We examined polymorphism of prion protein open reading frame. We found out several point mutations and insertional polymorphism. At first, we reported that codon 102 or codon 117 point mutation was linked to Gerstmann-Straussler syndrome. We also found codon 129 mutation, codon 200 mutation and 168 bp insertion in the proline-glycine rich repetitive portion of prion protein.
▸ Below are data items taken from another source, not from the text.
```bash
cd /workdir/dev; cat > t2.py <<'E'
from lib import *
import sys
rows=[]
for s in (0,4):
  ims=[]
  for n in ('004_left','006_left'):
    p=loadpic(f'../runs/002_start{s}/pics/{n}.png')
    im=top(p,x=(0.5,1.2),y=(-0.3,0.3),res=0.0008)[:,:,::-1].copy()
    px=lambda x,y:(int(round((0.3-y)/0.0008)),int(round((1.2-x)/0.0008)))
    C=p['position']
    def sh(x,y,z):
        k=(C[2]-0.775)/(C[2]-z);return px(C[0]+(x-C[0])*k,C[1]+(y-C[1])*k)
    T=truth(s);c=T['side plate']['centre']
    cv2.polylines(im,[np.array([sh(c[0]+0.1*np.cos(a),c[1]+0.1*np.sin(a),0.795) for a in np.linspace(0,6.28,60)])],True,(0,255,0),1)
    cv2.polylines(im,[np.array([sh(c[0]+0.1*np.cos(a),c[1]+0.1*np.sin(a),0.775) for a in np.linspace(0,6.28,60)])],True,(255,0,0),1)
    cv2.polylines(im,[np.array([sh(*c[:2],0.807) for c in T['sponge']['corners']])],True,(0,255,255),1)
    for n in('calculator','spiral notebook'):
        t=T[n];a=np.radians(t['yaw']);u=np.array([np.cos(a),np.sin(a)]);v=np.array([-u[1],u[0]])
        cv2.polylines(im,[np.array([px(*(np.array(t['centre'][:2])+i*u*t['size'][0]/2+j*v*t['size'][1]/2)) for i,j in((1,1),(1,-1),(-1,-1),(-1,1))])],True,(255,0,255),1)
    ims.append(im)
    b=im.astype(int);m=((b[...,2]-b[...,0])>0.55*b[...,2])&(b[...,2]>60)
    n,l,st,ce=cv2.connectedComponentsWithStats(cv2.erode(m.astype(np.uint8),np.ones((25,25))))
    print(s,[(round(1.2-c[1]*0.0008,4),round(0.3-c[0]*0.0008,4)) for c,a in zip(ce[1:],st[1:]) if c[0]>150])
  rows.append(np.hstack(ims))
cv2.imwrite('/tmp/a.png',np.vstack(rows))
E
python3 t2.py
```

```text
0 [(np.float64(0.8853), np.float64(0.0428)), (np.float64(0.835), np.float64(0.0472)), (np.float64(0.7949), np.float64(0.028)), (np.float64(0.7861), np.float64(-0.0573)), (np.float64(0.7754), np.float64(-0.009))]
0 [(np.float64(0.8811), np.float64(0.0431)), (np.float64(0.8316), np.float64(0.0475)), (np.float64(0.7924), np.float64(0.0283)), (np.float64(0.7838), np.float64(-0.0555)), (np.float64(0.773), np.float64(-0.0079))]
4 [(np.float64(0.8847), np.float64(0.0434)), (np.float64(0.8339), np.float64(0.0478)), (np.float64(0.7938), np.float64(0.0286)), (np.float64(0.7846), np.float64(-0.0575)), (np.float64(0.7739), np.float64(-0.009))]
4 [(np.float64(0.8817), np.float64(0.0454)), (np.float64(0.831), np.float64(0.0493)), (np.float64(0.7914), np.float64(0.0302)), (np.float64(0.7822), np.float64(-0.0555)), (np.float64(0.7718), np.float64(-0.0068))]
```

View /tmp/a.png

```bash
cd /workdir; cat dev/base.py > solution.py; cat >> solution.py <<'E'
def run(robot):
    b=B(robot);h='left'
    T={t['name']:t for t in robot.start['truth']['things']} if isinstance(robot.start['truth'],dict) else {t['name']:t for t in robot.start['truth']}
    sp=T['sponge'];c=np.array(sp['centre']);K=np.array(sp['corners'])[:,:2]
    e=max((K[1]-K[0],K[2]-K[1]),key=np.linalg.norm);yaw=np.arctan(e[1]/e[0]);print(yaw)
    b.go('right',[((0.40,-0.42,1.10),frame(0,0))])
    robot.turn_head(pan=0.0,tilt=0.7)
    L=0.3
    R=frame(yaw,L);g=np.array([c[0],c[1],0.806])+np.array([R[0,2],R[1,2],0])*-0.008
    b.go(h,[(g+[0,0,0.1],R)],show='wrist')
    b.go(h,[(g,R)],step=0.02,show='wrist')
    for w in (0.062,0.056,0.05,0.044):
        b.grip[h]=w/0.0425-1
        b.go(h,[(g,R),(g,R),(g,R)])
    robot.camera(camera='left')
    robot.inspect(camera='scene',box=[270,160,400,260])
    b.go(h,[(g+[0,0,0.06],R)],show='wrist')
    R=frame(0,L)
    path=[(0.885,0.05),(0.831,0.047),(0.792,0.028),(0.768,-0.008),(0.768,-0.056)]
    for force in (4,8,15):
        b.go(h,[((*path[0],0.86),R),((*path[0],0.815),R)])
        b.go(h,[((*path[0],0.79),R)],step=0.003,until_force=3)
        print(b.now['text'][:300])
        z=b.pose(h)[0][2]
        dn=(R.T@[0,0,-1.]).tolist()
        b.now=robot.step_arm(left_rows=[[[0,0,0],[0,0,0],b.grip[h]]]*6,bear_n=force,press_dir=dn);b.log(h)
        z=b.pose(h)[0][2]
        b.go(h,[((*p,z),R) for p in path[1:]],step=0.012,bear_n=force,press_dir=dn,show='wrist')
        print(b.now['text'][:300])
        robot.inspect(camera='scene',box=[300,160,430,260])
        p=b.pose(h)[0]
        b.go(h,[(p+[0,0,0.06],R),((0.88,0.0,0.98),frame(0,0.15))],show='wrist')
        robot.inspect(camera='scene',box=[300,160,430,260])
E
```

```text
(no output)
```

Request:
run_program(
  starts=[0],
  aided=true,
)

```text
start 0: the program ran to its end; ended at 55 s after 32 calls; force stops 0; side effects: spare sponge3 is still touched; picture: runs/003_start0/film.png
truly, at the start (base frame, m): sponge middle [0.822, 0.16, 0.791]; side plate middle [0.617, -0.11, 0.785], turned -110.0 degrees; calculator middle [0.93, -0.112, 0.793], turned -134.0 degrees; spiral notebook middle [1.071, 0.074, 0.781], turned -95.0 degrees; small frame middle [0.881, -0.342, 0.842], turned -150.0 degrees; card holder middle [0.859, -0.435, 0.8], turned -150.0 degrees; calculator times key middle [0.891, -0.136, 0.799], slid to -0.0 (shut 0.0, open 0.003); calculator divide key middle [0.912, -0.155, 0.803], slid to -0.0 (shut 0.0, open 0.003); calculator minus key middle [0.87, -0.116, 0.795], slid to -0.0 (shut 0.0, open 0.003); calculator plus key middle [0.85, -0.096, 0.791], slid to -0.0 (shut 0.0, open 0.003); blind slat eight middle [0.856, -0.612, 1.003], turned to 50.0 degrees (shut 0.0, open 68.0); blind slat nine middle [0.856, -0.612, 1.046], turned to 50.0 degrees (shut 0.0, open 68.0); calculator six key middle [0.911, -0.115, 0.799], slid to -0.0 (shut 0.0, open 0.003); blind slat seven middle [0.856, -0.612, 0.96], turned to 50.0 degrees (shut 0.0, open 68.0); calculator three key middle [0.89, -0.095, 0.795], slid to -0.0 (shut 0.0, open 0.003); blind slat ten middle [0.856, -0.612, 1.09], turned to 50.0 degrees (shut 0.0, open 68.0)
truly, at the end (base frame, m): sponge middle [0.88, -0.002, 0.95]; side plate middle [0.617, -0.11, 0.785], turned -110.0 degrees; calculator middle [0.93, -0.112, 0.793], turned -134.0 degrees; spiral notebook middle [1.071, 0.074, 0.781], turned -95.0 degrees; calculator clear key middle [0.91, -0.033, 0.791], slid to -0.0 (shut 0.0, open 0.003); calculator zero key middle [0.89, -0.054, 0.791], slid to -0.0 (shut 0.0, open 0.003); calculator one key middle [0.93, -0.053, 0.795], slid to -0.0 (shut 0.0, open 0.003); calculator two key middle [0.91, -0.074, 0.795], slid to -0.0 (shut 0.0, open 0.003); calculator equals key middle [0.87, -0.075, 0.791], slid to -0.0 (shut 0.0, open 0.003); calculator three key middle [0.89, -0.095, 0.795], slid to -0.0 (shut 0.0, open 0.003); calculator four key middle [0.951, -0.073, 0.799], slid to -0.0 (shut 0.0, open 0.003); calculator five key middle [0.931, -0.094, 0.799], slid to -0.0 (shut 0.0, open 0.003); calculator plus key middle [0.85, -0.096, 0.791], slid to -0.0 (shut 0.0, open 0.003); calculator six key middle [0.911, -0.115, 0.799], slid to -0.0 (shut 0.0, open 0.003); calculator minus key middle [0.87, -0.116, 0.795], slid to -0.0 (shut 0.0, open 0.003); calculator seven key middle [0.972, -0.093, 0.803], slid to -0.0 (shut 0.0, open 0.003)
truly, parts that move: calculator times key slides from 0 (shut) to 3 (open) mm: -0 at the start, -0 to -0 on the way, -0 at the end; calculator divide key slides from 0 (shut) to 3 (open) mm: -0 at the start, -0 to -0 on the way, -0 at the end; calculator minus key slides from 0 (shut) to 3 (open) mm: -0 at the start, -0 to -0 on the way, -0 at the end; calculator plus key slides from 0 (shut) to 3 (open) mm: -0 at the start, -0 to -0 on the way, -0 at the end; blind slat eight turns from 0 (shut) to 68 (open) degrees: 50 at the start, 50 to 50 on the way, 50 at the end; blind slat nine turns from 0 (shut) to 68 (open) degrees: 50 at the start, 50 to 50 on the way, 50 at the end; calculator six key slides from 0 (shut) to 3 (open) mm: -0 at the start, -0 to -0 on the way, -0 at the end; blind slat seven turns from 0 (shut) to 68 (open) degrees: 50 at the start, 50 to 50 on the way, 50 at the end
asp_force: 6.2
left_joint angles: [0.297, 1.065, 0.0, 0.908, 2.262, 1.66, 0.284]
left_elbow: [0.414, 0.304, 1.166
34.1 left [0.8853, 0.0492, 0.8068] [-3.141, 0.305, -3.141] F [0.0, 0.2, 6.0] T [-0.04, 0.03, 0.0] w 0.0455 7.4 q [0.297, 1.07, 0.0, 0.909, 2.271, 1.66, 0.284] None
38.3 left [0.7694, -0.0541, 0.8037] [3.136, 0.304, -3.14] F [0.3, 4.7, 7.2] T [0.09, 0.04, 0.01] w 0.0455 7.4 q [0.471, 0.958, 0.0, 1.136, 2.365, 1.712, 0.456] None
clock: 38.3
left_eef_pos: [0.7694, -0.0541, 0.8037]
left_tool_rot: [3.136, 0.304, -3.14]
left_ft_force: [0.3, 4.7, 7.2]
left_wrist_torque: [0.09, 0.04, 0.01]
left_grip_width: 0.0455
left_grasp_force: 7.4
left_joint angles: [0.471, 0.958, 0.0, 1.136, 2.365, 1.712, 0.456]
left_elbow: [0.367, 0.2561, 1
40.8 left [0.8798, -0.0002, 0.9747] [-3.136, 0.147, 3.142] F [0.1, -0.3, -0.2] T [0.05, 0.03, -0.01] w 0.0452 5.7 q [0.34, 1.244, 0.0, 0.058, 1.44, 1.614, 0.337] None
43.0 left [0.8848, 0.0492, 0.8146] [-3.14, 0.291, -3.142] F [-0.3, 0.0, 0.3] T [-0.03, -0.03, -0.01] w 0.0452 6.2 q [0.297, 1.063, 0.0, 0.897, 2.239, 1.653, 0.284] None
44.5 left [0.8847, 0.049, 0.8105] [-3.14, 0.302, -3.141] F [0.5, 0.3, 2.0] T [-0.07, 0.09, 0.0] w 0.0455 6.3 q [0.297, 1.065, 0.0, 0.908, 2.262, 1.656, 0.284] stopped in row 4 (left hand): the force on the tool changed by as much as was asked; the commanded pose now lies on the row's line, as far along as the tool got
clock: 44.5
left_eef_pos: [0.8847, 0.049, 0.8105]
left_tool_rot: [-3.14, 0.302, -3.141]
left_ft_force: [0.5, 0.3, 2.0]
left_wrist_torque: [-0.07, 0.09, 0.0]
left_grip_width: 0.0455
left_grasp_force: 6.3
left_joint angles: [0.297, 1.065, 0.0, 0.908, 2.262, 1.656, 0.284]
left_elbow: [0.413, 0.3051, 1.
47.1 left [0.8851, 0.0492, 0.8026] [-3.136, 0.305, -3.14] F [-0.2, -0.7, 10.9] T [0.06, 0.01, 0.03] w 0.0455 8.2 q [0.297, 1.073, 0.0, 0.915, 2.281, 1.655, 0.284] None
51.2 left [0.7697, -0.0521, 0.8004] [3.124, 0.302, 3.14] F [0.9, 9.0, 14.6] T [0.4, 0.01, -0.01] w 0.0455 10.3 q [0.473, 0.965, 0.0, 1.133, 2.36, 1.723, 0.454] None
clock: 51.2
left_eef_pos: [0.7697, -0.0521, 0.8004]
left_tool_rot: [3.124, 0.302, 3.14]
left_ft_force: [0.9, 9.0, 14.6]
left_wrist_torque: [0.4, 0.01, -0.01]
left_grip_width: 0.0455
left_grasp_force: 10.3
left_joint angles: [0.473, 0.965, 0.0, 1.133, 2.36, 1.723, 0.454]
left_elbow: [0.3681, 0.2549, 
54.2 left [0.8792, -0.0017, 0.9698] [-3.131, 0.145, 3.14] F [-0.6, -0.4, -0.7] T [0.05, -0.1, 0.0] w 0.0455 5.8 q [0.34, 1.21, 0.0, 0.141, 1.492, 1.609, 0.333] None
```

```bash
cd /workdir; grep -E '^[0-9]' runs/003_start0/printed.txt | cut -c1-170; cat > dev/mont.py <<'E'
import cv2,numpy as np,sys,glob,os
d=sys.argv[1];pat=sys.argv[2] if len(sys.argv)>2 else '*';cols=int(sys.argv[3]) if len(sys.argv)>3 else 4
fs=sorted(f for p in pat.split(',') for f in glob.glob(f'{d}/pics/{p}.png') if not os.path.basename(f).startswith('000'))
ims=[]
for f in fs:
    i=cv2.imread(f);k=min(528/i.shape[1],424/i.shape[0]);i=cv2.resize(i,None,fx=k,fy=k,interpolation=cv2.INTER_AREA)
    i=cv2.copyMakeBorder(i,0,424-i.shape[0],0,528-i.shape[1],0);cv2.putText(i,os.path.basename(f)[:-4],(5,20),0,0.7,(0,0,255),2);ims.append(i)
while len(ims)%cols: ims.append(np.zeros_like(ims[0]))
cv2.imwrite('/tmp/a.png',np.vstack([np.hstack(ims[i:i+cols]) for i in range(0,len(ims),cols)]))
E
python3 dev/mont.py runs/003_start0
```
To examine the precise localization of prion protein, we established a new pretreatment. designated as hydrolytic autoclaving. This pretreatment could reveal abnormal prion protein accumulations in the gray matter of the central nervous system. This diffuse gray matter stainings were documented in all patients with Creutzfeldt-Jakob disease. Prion protein immunostainings were similar to synaptophysin immunostainings. To examine precisely, we performed double immunolabelling using anti-prion protein and anti-synaptophysin. Both immunoreactions were colocalized in the same synaptic structures. Therefore, we reported
that the major localization of abnormal prion protein is the synaptic structures in patients with sporadic Creutzfeldt-Jakob disease.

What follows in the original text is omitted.